The study was funded by Eli Lilly. Several co-authors are company employees.

Nakagawa disclosed multiple relevant relationships with Eli Lilly, Merck, Bristol-Myers Squibb, Taiho Pharmaceutical, Ono Pharmaceutical, Chugai Pharmaceutical, AstraZeneca, Astellas Pharma, Novartis, Nippon Boehringer Ingelheim, Pfizer, Takeda Pharmaceutical, SymBio Pharmaceuticals, Daiichi Sankyo, Kyorin Pharmaceutical, CareNet, Nichi-Iko Pharmaceutical, Hisamitsu Pharmaceutical, Yodosha, Medicus Shuppan, Publishers, Ayumi Pharmaceutical, Thermo Fisher Scientific, Nanzando, and Reno Medical. Co-authors disclosed multiple relevant relationships with industry.
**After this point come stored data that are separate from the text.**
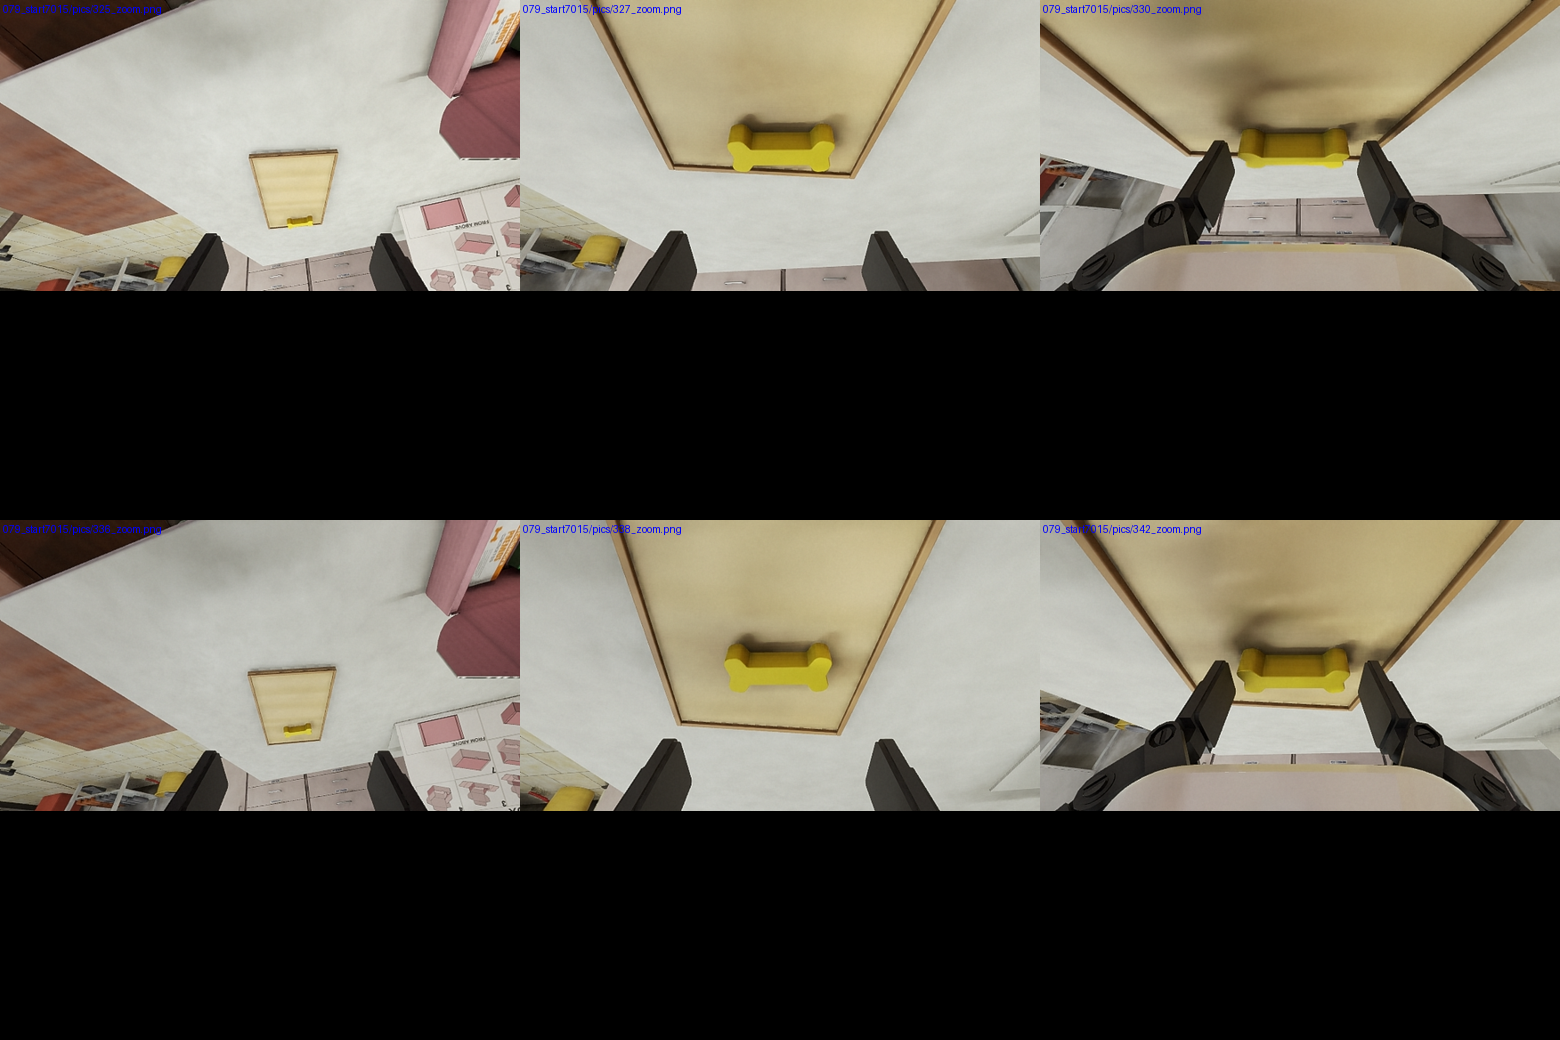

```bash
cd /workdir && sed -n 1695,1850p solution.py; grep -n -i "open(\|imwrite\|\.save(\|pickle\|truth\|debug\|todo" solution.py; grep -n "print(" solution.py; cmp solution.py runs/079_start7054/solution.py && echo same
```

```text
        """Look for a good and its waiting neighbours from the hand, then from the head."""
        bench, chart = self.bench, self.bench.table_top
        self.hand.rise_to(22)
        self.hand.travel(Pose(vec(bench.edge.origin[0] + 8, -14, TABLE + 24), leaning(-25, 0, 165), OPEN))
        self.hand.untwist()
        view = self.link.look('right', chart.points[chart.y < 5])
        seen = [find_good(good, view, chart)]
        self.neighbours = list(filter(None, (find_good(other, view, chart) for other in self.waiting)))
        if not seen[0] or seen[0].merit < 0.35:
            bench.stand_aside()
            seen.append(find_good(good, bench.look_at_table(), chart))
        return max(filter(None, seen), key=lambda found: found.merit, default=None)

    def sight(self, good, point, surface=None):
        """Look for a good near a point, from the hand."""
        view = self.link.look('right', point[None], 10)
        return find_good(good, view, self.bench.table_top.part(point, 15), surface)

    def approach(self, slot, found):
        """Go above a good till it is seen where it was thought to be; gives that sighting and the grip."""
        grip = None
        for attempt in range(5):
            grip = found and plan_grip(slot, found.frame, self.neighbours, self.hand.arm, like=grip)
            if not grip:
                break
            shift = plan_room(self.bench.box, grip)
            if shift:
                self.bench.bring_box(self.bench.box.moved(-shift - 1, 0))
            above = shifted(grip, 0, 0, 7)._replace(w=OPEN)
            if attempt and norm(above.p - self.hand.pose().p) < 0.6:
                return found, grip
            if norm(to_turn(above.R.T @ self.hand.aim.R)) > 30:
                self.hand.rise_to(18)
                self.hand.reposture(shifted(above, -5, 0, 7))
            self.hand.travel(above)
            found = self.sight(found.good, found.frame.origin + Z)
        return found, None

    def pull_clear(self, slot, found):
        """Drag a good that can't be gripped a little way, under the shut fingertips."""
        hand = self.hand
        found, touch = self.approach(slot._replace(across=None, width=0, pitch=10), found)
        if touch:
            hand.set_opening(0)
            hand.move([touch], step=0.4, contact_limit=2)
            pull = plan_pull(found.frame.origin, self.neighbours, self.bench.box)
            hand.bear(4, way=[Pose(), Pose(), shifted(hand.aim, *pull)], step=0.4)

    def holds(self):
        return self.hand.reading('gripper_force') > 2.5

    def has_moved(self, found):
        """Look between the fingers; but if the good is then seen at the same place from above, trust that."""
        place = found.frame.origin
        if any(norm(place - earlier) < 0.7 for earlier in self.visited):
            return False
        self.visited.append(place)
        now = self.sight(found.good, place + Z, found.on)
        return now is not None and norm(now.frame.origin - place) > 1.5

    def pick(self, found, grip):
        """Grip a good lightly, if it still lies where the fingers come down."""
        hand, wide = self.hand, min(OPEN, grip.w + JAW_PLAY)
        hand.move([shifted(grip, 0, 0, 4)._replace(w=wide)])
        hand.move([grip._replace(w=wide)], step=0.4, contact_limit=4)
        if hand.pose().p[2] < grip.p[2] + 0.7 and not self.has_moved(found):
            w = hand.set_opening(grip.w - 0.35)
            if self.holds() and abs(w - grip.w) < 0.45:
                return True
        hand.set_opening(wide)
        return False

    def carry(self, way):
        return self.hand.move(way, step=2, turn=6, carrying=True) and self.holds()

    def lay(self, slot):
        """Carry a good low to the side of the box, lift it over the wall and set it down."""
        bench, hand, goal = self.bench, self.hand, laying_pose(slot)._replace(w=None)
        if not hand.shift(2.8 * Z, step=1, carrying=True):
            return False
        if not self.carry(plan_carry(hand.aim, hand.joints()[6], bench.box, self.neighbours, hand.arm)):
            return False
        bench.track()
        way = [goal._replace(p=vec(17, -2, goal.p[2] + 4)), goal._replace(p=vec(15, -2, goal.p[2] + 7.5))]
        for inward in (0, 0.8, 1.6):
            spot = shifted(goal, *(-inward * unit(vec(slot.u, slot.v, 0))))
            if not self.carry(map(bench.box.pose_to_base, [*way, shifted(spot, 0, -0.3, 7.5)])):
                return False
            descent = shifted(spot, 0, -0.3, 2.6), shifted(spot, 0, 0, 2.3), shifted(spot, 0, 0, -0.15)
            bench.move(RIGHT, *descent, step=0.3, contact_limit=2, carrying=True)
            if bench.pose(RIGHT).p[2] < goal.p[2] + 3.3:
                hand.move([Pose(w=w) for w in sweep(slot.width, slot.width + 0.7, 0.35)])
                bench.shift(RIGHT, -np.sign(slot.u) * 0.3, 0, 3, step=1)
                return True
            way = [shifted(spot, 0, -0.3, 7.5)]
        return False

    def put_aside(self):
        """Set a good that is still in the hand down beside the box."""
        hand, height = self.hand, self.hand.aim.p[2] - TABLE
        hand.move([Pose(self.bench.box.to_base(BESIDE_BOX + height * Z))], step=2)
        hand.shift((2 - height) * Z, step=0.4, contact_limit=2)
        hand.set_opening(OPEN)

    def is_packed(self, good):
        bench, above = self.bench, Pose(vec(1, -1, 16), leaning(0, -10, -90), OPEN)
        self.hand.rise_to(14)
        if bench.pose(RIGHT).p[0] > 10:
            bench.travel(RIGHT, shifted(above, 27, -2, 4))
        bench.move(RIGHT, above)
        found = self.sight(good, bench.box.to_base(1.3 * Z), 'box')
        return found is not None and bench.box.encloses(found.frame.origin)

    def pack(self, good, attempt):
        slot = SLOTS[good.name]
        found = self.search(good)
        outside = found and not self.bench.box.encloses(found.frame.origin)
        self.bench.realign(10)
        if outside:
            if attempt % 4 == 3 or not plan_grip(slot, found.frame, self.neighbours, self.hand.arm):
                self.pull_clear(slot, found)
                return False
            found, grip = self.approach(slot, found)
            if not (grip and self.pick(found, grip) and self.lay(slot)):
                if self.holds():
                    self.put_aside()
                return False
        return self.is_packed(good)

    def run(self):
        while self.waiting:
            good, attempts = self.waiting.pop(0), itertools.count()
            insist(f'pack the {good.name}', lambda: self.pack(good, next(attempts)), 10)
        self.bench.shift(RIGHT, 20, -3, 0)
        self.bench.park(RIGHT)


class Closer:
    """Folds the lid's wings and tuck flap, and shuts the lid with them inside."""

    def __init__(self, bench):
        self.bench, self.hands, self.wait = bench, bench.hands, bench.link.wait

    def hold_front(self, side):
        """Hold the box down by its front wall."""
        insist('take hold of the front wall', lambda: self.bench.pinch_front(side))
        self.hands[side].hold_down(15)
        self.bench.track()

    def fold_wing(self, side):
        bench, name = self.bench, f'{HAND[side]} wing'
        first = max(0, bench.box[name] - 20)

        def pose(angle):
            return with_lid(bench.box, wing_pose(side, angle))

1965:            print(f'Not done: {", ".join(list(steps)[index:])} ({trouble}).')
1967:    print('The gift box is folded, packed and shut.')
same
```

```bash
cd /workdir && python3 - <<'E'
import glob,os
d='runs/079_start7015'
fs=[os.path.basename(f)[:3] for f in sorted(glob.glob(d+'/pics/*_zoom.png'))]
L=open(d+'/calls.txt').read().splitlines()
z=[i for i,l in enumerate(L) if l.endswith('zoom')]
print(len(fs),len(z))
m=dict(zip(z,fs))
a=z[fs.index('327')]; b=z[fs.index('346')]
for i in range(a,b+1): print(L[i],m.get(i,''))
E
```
Rosell and Pedraz-Valdunciel reported no conflicts of interest.

Primary Source

The Lancet Oncology

Nakagawa K, et al "Ramucirumab plus erlotinib in patients with untreated, EGFR-mutated, advanced non-small-cell lung cancer (RELAY): a randomised, double-blind, placebo-controlled, phase 3 trial" Lancet Oncol 2019: DOI: 10.1016/S1470-2045(19)30634-5.

Secondary Source

The Lancet Oncology

Rosell R and Pedraz-Valdunciel C "Are neutralising anti-VEGF or VEGFR2 antibodies necessary in the treatment of EGFR-mutated non-small-cell lung cancer?" Lancet Oncol 2019: DOI: 10.1016/S1470-2045(19)30636-9.